I think that the purpose of art is make us feel more alive and aware of how the fires within, if you like, can lead to larger leaps of intention, decisions about what you do not want to leave out, and what you do want to leave in, what is really a touchstone, what is crucial. That doesn’t mean that art has to be serious, searingly serious all the time – lightness is also important in my music. But I don’t want to go to a concert or listen to a CD by someone who is giving me a lecture. The listener and performer are participants, the composer is a participant. That is vital, fundamental. If you are alive, there is no way that you can’t notice some terrible things going on, things which need to be changed. Some of those things may be out of your control – some you can address in the sphere of art, and some you can’t. Your politics, your religious beliefs, your every act, if you are a creative artist, whether a photographer, or writer, or painter, these are bound to come out in your work, and be very much at the fiber. It will be boring if it is only about ideas, absolutely boring.

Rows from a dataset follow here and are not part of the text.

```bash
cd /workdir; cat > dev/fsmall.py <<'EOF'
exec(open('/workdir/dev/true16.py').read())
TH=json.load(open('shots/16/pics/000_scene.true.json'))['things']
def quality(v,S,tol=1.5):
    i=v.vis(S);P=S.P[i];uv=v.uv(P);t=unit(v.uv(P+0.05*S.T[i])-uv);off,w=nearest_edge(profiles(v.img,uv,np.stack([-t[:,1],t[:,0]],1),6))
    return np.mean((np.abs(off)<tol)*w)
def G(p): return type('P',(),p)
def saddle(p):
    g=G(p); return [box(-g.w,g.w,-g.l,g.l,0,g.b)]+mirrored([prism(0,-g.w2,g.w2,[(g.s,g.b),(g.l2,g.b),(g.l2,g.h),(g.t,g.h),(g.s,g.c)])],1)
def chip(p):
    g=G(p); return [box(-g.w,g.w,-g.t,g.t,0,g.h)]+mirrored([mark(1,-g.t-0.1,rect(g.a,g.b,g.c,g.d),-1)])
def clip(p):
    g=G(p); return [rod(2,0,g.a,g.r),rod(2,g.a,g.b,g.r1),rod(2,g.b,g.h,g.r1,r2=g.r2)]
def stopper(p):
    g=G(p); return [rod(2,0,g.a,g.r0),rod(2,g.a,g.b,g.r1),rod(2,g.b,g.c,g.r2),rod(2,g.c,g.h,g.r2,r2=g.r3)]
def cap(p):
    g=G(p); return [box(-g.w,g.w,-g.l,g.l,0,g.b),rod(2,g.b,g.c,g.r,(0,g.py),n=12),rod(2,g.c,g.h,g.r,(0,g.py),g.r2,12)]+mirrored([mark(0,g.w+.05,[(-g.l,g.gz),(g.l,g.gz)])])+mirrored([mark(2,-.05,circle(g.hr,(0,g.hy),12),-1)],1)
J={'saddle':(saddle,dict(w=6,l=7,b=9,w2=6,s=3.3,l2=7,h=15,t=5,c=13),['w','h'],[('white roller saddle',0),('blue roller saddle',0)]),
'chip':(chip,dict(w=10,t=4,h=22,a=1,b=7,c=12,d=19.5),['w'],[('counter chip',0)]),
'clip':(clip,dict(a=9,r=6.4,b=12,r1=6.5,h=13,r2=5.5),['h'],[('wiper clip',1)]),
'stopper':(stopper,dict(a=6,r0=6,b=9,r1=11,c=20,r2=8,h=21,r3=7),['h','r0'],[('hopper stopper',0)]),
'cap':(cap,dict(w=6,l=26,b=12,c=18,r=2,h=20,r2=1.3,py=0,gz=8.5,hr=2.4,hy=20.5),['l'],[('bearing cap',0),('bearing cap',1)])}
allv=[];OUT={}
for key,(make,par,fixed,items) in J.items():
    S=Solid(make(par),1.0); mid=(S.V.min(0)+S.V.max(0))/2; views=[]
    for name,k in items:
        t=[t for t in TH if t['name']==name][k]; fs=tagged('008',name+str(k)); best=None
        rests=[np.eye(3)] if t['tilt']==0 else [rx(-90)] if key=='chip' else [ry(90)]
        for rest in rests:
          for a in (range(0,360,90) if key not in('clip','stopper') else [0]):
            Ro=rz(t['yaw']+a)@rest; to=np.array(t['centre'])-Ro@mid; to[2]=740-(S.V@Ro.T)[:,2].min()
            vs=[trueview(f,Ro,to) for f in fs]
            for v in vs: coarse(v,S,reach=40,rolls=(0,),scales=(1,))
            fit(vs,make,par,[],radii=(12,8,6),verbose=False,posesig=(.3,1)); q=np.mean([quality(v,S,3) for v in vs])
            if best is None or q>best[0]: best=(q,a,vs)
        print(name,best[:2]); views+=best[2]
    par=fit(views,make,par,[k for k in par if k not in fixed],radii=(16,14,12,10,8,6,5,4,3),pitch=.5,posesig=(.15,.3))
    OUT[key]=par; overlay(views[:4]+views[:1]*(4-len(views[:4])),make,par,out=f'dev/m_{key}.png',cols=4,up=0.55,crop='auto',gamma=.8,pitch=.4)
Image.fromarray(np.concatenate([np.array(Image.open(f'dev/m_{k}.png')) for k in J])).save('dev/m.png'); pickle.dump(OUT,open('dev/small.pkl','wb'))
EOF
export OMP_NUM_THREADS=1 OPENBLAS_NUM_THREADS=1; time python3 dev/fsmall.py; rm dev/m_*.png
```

NB: Stephen Jaffe has written about his musical background in the notes which accompany his recent CD The Music of Stephen Jaffe, Volume 3. (Bridge 9255), which contains Concerto for Cello and Orchestra, Poetry of the Piedmont, Cut Time, and Homage to the Breath: Instrumental and Vocal Meditations for mezzo soprano and ten players. Performers include: David Hardy, cello; Odense Symphony Orchestra of Denmark (Paul Mann, conducting); North Carolina Symphony (Grant Llewellyn, conducting); and the 21st Century Consort (Milagro Vargas, mezzo-soprano, Christopher Kendall, conducting).